- Born: 1971 (age 53–54) Pelileo, Ecuador
- Education: Central University of Ecuador; University of Montpellier; Grenoble Alpes University; Franklin Pierce Law Center;
- Occupation(s): Lawyer, writer, researcher
- Spouse: Kanishka Agarwala ​(m. 2001)​
- Awards: Aurelio Espinosa Pólit Prize [es] (2010)

= María Helena Barrera =

María Helena Barrera Agarwal (born 1971) is an Ecuadorian lawyer, writer, and researcher based in Brooklyn, New York.

==Biography==
María Helena Barrera was born in Pelileo in 1971, the daughter of charity organizer Helena A. Balarezo and Pelileo's mayor Euclides C. Barrera. She earned a doctorate in law from the Central University of Ecuador in 1995, a master's in legal informatics from the University of Montpellier in 1998, a master's in industrial property from Grenoble Alpes University in 1998, and a master's in industrial property from the Franklin Pierce Law Center in 1999.

She has lived in various countries in Europe, Asia, and the United States. Her works include more than 300 articles and essays published in electronic and traditional media in Mexico, Peru, Colombia, Ecuador, and Spain. She is the author of eight books of essays on literary and historical topics.

Barrera is a member of the Casa de la Cultura Ecuatoriana, Tungurahua Chapter, the National Academy of History of Ecuador, PEN America, the National Book Critics Circle in the US, and the India International Centre. Since November 2023, she has been a corresponding member of the Academia Ecuatoriana de la Lengua. She is a regular contributor to the newspaper La Horas magazine Artes.

She married fellow lawyer Kanishka Agarwala in Ann Arbor, Michigan on 30 June 2001.

==Awards and recognition==
- 1989: First Prize, Floral Games of the Festival of Fruit and Flowers
- 2015: Benjamin Carrión Award from Casa de la Cultura Ecuatoriana
- 2016: Tungurahua Province Civic Merit Award

===Aurelio Espinosa Pólit Prize===
The Aurelio Espinosa Pólit Prize is an award given to Ecuadorian writers by the Pontifical Catholic University of Ecuador (PUCE). María Helena Barrera won it in 2010 with her essay Merton y Ecuador, la búsqueda del país secreto (Merton and Ecuador, the Search for the Secret Country). This deals with Thomas Merton (1915–1968), a Trappist monk born in France. He was passionate about Ecuador, a country he never visited but to which he dedicated writings and correspondence with the sculptor Jaime Andrade Moscoso and the poet Jorge Carrera Andrade in the 1950s. Their main aim was to build a monastery in Ecuador.
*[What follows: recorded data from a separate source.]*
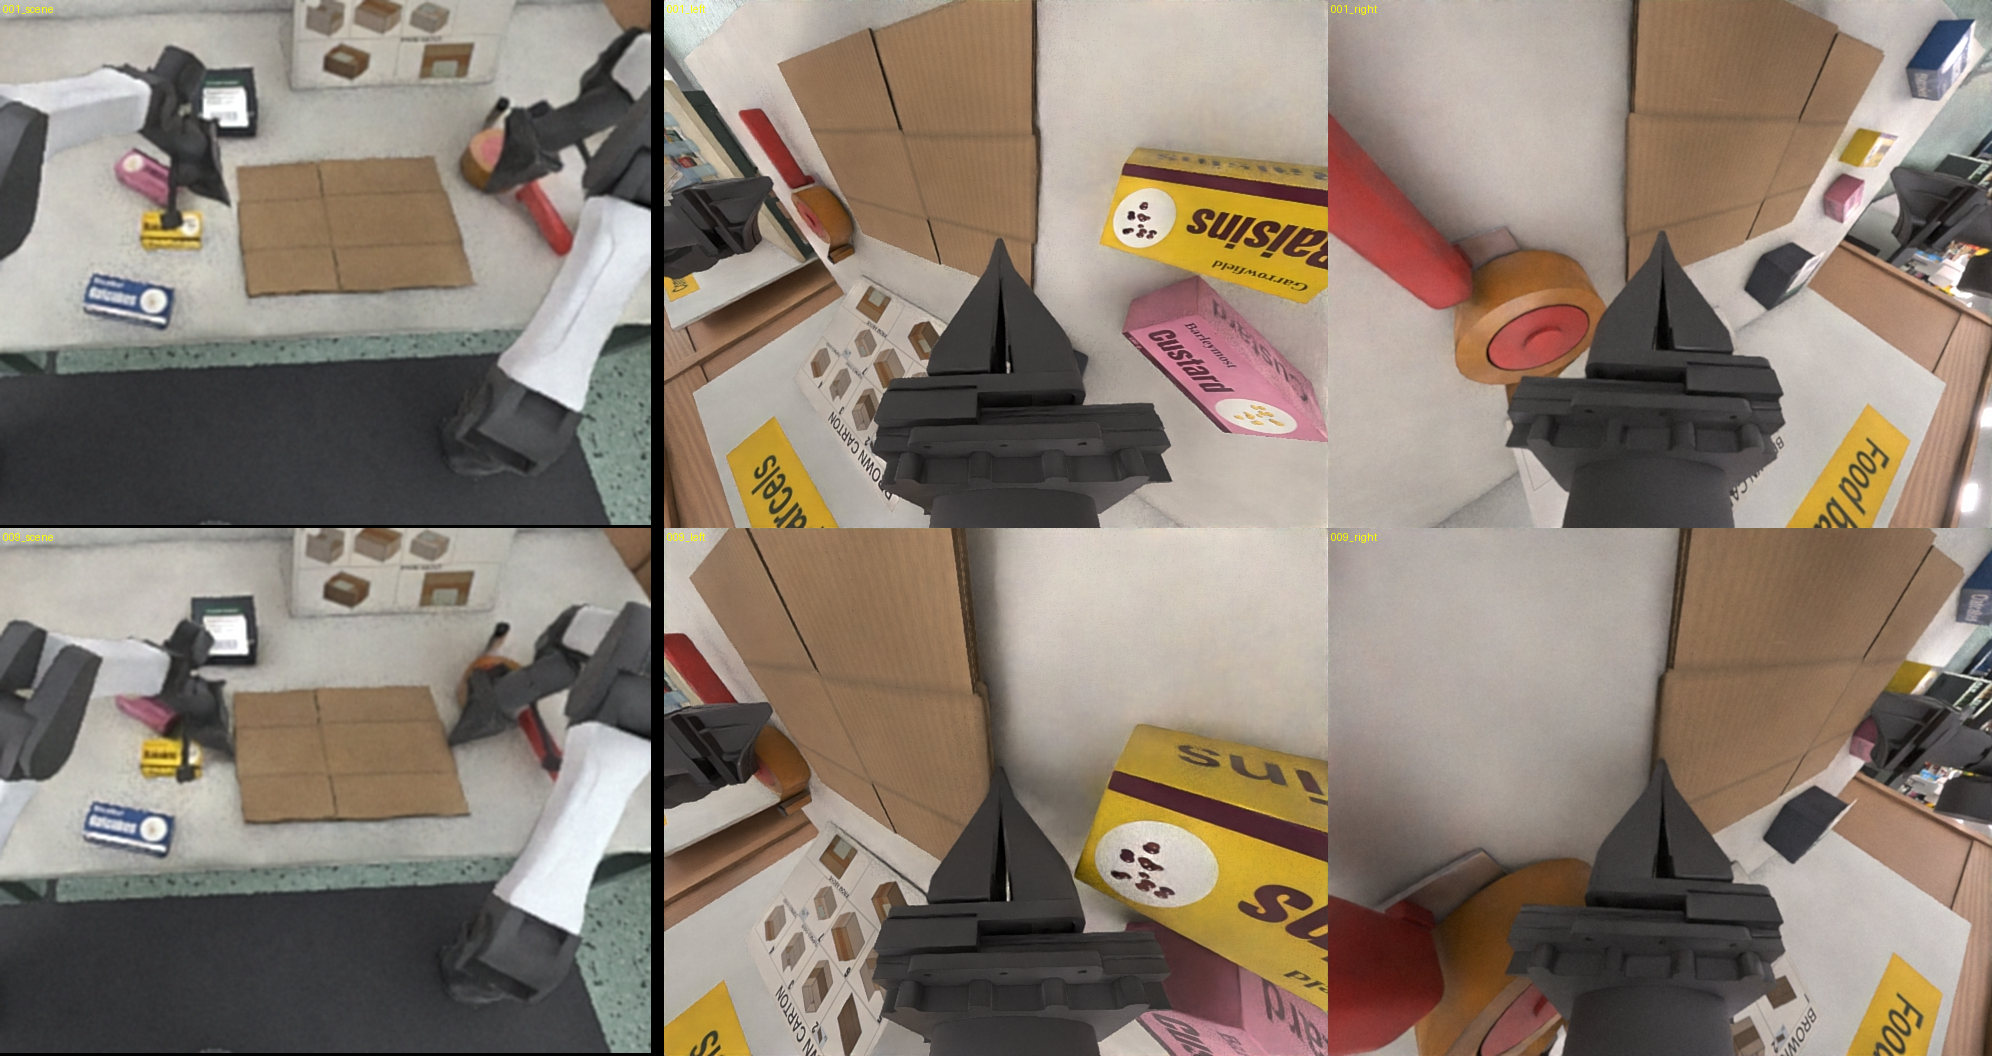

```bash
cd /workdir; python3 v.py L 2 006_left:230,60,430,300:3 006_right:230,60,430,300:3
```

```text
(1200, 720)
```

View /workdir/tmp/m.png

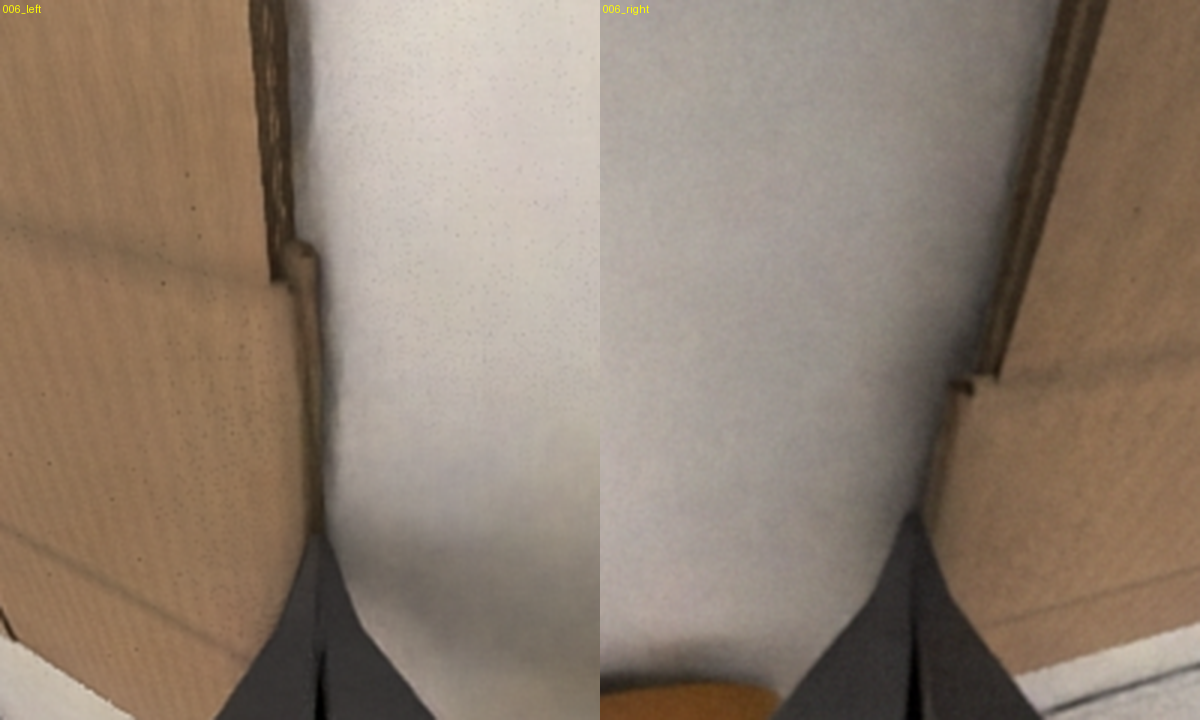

The jury's unanimous verdict stated:

This is an essay that explores, in an original way, Thomas Merton's relationship with Ecuador, through his correspondence with the sculptor Jaime Andrade and the poet Jorge Carrera Andrade. It is a solidly structured text, well argued, with sufficient and well-paced information.

==Publications==
- 2009: La Flama y el Eco
- 2010: Jornadas y Talentos – Ilustres Ecuatorianos en los Estados Unidos
- 2010: Merton y Ecuador: La búsqueda del país secreto
- 2013: León Americano – La última gran polémica de Juan León Mera
- 2013: Mejía Secreto – Facetas insospechadas de José Mejía Lequerica
- 2014: Nazrul: prosa y poemas selectos
- 2015: Anatomía de una traición: la venta de la bandera
- 2015: Dolores Veintimilla, más allá de los mitos
- 2016: De ardiente inspiración. Obras de Dolores Veintimilla (ed.)